監督のフィリップスは、映画「ジョーカー」でアーサーが祭り上げられるプロセスを皮肉をもって描いている。これは1984年12月22日にニューヨークの地下鉄で起きた実際の事件をモデルにしている。バーナード・ゲッツという白人男性が未成年の黒人男性4人に違法所持の拳銃で発砲し、相手に重傷を負わせた。ゲッツは逃亡後、9日後に自首し、一躍時の人となった。当時のニューヨークは治安悪化が深刻化しており、ゲッツの行動には擁護派と非難派が分かれ、世論は荒れた。刑事裁判では銃の不法所持を除いて無罪となったが、民事訴訟では敗訴している。
フィリップスは、この事件をリアルタイムで知っていた。大衆がヒーローを求め、他人の思惑が交錯し、実像からはかけ離れていく様子を皮肉に描いたが、映画の空前のヒットによって、その皮肉は軽んじられてしまった感がある。
「ジョーカー」が暴力を肯定し誘発するという批判にフィリップスは戸惑いを隠さなかったが、現実の世界でジョーカーをクールなキャラとして受け入れるファン層が生まれたことは、この陰鬱な物語が広範な支持を得て、未曽有の収益をあげたことが証明している。

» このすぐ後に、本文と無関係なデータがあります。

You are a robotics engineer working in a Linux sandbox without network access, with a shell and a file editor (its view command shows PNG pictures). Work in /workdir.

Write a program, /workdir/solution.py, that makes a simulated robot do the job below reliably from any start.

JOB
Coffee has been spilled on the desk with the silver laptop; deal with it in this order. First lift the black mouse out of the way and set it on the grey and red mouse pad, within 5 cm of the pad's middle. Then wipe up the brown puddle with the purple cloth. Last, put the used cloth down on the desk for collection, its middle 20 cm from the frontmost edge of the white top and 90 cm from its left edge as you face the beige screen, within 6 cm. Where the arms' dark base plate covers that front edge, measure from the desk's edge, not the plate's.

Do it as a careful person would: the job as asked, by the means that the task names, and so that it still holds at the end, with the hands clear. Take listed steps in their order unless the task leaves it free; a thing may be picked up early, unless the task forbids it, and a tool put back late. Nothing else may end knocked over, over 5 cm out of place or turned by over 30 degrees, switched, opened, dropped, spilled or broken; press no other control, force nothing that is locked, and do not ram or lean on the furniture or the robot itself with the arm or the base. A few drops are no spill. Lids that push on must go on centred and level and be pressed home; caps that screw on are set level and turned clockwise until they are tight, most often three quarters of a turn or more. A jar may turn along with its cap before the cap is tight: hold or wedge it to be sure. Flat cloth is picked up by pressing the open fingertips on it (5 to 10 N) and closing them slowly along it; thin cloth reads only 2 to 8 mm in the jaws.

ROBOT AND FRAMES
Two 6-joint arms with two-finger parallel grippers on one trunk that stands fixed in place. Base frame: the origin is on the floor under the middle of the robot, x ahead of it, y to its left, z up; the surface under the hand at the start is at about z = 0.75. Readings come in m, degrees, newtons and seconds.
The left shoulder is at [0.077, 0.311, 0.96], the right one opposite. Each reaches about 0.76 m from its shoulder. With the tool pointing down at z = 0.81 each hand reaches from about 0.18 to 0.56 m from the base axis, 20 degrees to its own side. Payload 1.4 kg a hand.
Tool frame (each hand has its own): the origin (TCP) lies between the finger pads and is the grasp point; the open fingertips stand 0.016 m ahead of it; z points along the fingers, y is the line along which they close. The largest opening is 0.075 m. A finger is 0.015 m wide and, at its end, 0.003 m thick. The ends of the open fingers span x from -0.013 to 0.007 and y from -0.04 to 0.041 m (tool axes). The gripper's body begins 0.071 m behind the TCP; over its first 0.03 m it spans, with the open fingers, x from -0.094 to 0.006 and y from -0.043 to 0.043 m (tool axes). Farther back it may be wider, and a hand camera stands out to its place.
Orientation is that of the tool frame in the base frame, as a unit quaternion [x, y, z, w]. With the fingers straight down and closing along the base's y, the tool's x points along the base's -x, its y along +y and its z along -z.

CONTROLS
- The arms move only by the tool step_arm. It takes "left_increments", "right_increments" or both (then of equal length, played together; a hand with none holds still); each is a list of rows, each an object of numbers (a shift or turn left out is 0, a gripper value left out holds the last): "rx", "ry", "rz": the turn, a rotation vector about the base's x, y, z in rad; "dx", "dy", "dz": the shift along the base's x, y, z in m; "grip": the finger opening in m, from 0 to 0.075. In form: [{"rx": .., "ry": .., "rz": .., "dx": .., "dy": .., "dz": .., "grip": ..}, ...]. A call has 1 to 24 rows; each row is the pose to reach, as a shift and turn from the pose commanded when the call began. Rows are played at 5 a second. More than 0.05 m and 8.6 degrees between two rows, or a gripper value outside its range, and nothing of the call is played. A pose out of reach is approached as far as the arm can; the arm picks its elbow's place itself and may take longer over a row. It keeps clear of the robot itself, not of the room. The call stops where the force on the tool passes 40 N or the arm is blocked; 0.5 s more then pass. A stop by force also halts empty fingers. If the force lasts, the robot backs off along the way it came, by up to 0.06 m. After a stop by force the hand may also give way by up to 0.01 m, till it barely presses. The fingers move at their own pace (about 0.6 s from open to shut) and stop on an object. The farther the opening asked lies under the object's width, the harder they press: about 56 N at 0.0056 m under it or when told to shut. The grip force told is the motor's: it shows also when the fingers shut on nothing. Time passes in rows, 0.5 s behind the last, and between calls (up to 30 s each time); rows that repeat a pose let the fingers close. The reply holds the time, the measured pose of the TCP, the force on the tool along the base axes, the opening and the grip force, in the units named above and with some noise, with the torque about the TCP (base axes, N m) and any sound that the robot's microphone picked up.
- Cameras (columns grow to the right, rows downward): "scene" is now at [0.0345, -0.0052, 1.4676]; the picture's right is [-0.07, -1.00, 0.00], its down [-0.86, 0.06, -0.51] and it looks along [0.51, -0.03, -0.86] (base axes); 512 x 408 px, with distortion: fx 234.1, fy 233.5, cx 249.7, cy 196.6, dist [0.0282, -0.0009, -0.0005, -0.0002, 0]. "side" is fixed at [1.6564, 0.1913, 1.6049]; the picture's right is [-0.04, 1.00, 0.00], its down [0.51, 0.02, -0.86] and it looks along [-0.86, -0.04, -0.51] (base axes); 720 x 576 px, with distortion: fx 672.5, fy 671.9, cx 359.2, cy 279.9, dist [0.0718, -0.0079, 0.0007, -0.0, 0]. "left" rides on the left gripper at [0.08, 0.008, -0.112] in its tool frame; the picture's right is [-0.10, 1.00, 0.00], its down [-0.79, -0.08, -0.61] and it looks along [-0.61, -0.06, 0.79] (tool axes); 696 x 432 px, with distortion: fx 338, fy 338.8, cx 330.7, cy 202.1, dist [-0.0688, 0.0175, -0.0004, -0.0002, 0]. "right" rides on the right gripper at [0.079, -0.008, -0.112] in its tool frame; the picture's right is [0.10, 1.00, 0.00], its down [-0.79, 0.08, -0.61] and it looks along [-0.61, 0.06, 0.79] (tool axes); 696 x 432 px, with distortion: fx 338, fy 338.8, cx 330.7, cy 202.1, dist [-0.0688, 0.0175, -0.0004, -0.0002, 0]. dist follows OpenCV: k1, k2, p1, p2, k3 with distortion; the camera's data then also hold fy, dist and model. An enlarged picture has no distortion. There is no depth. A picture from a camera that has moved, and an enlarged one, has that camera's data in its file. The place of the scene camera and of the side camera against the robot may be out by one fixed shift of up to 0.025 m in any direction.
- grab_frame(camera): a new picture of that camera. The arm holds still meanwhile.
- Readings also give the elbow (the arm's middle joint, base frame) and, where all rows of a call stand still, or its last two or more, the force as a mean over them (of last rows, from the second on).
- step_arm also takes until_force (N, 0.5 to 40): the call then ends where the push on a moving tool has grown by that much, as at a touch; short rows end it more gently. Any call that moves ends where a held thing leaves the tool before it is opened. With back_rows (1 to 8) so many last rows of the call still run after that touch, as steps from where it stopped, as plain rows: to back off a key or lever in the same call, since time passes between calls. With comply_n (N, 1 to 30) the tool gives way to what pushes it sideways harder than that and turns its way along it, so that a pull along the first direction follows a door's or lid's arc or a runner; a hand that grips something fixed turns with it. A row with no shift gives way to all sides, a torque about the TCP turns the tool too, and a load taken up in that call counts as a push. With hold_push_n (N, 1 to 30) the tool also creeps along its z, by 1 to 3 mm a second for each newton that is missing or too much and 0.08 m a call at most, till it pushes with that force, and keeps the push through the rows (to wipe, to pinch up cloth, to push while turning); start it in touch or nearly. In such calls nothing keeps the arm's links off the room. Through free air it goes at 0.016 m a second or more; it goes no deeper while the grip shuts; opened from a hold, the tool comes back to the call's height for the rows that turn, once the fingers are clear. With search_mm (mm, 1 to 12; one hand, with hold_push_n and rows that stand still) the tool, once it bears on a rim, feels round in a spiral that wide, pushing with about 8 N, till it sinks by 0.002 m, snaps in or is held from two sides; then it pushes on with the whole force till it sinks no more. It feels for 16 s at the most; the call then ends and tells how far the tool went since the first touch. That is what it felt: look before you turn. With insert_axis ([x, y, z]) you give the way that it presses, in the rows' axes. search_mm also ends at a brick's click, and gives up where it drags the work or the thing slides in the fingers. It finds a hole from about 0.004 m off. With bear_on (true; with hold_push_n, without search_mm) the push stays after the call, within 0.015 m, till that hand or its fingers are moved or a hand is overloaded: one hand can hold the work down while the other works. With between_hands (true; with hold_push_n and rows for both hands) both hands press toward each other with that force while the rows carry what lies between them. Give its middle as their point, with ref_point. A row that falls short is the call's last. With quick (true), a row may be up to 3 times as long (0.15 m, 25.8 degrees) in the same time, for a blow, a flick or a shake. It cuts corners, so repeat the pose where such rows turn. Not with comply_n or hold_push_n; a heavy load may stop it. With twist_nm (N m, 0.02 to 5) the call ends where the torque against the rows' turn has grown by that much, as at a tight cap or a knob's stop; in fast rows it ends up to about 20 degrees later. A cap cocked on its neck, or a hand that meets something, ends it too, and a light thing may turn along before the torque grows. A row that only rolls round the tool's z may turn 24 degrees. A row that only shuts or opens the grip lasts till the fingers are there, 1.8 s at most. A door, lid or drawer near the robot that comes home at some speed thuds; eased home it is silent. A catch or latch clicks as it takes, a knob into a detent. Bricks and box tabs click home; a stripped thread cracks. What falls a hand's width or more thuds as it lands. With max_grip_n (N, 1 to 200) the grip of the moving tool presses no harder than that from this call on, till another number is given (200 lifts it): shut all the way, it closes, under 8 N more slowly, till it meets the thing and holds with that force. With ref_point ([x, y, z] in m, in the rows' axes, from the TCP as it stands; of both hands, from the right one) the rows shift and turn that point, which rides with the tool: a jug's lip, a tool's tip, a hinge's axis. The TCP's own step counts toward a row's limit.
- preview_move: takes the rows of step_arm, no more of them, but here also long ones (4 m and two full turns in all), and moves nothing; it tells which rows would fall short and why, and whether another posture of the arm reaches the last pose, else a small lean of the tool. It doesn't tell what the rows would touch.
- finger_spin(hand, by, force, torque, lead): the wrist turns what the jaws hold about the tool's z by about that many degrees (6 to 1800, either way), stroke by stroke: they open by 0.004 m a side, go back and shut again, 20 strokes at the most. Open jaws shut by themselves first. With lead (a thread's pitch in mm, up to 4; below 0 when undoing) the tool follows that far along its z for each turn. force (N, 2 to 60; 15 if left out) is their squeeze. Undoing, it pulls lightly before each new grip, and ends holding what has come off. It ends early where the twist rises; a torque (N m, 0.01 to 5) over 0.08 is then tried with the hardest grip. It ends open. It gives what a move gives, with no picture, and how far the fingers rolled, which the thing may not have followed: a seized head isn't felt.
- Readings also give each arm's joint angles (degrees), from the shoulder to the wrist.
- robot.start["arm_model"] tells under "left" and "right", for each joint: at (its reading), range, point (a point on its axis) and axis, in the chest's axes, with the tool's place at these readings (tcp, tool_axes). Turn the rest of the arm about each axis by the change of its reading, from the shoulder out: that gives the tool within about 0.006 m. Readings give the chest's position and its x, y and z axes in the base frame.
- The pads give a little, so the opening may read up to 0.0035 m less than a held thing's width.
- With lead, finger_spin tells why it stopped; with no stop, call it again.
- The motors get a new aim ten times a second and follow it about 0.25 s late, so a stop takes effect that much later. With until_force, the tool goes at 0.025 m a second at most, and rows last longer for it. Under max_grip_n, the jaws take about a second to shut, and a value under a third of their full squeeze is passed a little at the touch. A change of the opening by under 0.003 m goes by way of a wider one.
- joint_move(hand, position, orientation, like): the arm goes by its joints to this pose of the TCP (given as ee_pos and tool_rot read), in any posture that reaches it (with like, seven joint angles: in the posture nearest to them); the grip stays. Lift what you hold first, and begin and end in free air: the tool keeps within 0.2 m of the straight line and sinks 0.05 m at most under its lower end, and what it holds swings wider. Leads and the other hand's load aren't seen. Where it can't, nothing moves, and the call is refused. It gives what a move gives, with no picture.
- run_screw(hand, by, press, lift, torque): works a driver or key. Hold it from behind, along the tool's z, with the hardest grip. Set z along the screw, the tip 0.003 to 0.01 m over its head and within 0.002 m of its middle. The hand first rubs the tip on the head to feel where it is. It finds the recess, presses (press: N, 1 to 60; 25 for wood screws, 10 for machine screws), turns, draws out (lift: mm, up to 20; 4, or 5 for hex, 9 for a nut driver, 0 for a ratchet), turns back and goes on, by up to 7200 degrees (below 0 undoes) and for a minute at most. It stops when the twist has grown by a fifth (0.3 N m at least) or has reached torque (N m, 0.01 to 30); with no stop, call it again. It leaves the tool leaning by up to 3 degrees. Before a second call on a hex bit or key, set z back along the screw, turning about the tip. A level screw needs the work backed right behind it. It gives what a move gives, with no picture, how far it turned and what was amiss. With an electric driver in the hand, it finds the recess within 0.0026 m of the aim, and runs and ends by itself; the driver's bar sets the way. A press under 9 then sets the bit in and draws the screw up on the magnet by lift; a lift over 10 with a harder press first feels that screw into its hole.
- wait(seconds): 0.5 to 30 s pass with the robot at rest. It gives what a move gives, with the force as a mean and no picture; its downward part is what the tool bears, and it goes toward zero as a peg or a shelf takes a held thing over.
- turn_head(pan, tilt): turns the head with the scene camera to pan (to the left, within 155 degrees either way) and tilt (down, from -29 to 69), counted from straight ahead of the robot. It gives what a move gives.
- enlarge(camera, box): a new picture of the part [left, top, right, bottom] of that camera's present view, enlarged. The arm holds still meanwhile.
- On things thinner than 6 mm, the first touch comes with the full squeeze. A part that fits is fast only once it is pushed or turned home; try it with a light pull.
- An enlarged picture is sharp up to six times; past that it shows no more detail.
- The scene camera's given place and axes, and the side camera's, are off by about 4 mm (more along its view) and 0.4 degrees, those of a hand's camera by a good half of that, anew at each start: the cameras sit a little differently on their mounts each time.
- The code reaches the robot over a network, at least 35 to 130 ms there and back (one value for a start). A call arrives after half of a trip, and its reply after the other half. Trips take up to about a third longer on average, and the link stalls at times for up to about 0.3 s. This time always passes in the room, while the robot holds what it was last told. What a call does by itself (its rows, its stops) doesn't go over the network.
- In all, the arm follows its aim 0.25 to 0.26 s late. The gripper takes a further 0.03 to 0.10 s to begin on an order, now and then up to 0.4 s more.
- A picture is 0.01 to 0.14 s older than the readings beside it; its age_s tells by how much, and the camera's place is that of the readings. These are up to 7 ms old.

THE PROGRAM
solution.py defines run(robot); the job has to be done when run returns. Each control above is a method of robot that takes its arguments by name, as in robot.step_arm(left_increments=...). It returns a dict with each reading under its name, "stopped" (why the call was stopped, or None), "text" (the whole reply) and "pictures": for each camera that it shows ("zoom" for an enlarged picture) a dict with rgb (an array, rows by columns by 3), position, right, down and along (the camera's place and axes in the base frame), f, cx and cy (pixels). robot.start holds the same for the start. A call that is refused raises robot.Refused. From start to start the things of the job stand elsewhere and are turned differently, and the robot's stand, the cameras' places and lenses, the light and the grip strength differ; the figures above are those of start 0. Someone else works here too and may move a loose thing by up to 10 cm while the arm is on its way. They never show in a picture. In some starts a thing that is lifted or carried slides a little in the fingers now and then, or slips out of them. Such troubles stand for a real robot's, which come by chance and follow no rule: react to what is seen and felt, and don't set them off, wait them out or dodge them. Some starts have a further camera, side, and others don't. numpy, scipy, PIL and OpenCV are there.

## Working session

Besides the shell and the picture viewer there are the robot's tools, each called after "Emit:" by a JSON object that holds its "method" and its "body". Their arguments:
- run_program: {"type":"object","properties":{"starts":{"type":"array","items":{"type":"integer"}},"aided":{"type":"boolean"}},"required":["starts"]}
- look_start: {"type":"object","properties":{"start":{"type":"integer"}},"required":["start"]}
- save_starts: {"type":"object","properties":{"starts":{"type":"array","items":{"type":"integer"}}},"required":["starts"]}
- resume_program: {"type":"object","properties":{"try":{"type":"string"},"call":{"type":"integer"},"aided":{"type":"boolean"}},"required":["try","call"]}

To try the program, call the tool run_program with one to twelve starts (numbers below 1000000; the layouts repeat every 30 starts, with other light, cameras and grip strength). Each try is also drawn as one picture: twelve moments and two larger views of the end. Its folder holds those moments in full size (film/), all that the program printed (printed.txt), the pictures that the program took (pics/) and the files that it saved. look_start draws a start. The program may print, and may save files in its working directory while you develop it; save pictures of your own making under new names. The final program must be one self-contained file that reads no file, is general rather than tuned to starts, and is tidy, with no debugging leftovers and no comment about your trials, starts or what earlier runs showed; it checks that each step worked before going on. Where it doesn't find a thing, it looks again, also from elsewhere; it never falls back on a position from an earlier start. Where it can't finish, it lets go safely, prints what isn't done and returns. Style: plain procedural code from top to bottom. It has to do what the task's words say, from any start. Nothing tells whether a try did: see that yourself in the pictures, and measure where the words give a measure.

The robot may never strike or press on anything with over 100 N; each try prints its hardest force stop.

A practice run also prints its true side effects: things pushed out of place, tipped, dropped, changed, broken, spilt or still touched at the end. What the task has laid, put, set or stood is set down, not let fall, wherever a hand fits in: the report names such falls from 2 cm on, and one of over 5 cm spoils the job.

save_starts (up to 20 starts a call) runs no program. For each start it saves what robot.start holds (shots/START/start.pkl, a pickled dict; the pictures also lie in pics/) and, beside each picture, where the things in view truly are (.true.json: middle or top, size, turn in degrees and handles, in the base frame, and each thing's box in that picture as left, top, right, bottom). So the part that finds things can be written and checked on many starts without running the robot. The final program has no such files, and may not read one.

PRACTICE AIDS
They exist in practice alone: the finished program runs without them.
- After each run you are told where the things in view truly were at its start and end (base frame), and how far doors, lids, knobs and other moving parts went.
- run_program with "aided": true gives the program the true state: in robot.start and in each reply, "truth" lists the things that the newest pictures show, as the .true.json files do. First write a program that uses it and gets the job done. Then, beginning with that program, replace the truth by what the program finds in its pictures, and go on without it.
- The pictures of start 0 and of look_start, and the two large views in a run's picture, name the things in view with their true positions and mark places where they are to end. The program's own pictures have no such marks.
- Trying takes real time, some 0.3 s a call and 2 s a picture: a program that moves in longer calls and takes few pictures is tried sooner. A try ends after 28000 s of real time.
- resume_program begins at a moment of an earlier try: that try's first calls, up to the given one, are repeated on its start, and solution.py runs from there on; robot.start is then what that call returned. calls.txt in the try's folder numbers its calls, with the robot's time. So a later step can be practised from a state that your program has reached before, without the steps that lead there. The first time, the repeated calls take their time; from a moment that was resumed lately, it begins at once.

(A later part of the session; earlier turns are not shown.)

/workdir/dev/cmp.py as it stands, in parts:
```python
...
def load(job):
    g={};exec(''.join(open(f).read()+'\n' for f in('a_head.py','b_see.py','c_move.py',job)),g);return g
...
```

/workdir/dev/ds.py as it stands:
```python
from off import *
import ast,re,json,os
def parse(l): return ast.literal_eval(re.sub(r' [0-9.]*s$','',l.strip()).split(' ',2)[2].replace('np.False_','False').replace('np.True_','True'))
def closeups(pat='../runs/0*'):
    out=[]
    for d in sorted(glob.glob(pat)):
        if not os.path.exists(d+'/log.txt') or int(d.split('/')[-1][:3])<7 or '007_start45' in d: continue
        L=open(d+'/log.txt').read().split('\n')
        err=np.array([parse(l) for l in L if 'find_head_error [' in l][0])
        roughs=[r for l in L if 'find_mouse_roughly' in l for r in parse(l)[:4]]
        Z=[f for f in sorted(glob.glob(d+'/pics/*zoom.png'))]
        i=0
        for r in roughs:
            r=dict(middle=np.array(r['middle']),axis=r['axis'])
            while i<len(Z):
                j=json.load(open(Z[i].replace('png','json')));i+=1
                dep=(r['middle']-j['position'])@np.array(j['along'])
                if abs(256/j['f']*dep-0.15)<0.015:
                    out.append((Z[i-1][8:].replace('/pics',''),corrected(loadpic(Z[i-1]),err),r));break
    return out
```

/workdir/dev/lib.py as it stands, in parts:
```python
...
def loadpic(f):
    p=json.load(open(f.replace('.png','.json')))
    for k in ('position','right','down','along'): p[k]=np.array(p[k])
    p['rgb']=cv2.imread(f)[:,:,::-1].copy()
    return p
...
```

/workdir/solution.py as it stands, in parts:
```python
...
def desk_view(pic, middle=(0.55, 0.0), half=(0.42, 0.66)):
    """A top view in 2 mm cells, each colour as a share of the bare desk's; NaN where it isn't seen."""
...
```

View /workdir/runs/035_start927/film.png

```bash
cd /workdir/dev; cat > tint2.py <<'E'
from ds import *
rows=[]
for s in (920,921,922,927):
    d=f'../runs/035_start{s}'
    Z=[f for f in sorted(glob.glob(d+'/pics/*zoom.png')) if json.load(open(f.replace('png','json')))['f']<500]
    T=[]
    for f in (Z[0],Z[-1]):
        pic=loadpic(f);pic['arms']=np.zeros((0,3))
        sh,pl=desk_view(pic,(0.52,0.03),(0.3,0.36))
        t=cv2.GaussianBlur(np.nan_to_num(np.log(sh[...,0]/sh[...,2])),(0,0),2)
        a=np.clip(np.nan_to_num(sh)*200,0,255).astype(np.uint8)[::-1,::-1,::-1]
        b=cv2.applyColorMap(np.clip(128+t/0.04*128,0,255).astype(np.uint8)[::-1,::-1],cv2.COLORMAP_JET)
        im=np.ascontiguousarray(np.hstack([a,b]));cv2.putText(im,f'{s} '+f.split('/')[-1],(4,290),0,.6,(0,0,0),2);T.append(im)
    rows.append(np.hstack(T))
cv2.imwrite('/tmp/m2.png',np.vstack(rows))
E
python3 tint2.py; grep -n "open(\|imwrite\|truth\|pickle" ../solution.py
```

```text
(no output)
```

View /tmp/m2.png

5年ぶりの続編「ジョーカー:フォリ・ア・ドゥ」は、前作「ジョーカー」が生んだ社会現象に対するフィリップス監督なりのアンサーに思える問題作だ。前作ではどこまでが幻想でどこまでが現実かが意図的に曖昧にされ、観客それぞれが自由に受け取れる余地が作られていた。しかし「フォリ・ア・ドゥ」は、まったく違うアプローチでアーサーのその後を描いており、前作のファンの気持ちを逆なでしかねない挑戦的な姿勢が、どのような反応を呼ぶのか、今から楽しみでならない。